But next, they’ll look at promotion options.

For example, some marketplaces will give them advertising options to put them front-and-center on their site. Except instead of charging them out of pocket, they’ll do it as a rev-share agreement.

That means they waste nothing on fruitless ads. They’re not paying for impressions or clicks or any other meaningless metrics.

Instead, they’re only ‘paying’ (or giving up a share of the revenue) when a real buyer comes through their doors.

That gives Walls Need Love what they need most: awareness. It gives them credibility. It gives them recognition.

And it also gives them a shot to re-sell or up-sell to them later to make up that cost.

It’s no different in the B2B world.

Same objective, different tactics.

If you sell any kind of inbound marketing, you’d align yourself with HubSpot. They’re like the Salesforce of the marketing industry. The biggest, brightest, most well-known alternative.

That starts with the certifications they offer.

Sure, you and I know these are mostly useless. I’m not saying the information is bad. It’s not.

It’s just that it doesn’t ‘mean’ anything in real life. Except, to prospects. To potential clients. To people who aren’t as familiar with the ins-and-outs of the industry.

The next stop is a partnership.

Most software companies offer something similar.

Unbounce has an official one. Wistia has one, too.

The Moz one is unofficial, but still impactful.

Personally, I’ve never heard of Mammoth Growth. But they’re an official Kissmetrics partner. So they must be good!

See how this works?

You’re not just another nameless, faceless “marketing company” now. You’re a “HubSpot partner.”

You send a cold outreach email on LinkedIn or, god forbid, you meet someone at a networking event, and you’re an “Unbounce partner.”

All of these programs often offer education, too. They can connect you internally to other companies who’ve been where you’ve been and scaled up.

So you can learn. So you can level up. So you don’t go it alone.

At the very least, you barter. You trade time for eyeballs. You trade expertise for eyeballs.

You do whatever it takes to get eyeballs.

Basically, you need early wins that you can leverage for more future wins. Start with legitimacy and credibility.

Because those pave the way for everything else.

2. Now emphasize those early wins

Here’s how it works in real life.

Someone finds you through a marketplace, a partner, a vendor, a supplier. They find you because you’ve seamlessly aligned yourself with them.

So they check it out. They click and look. You need to reel them in.

Let’s stick with the Mammoth Growth example because they do this better than most.

You hit their website and see this:

Pretty simple and straightforward. A consultation form on the far-right. Some basic copy about what they do and how they can help you.

Now, look over in the upper right-hand corner:

You only get three options.

Home introduces you to everything. It’s the high-level overview.

Case Studies dig a little deeper, showing off the third-party validation earned in the previous section.

Contact is the next step. It’s the thing you need to do next.

And that’s it.

Where’s the corny team page? You know, the one where the agency shows off their “culture” and their “personality” and their “quirkiness” that makes them the perfect hipster crew for you.

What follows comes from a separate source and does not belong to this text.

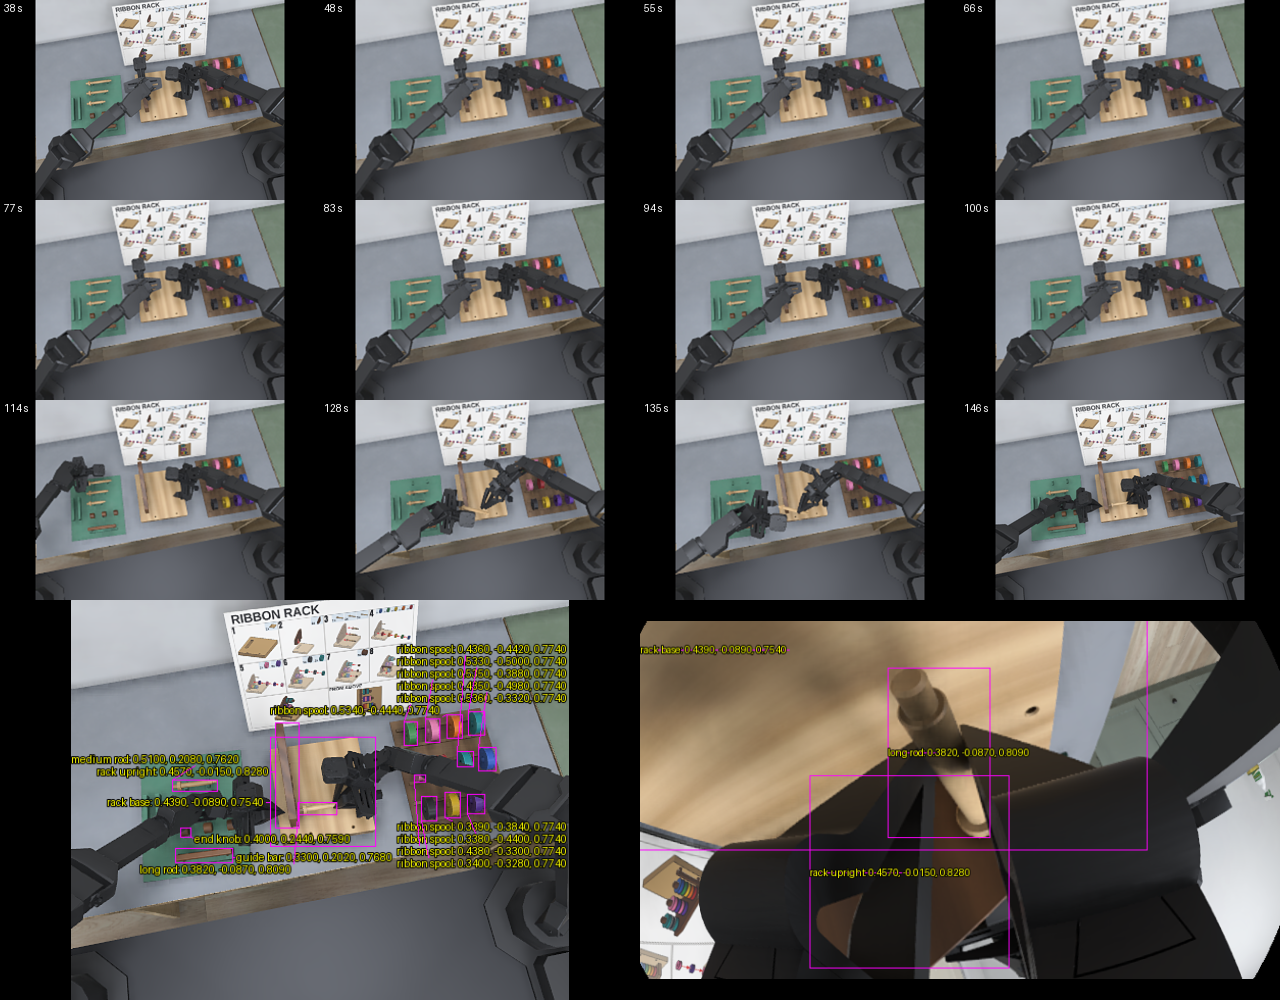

It’s not listed. Nowhere to be found.

Instead, the focus is squarely on building credibility.

Scroll down on the homepage and you see more partner badges:

What do these three partner badges tell you? What do these companies have in common?

Mammoth Growth is using these for credibility, sure. But more importantly, they’re subtly positioning themselves.

They have a speciality. They work with specific companies looking for a specific solution. And if you fit that mold, with that need, there’s no one better.

Keep scrolling and you see Testimonials.

Best of all, the people in these testimonials line up with the case studies above. So the work and results become real.

Head towards the bottom of the page and you see more client logos.

Some, again, are the exact same companies. That’s not a knock. It’s clever.

Sports Insights, for example, are featured in a case study, testimonial, and here again at the bottom.

You kill it with five customers out of your first 15. (Let’s be honest, there’s gonna be some losers in the early days.)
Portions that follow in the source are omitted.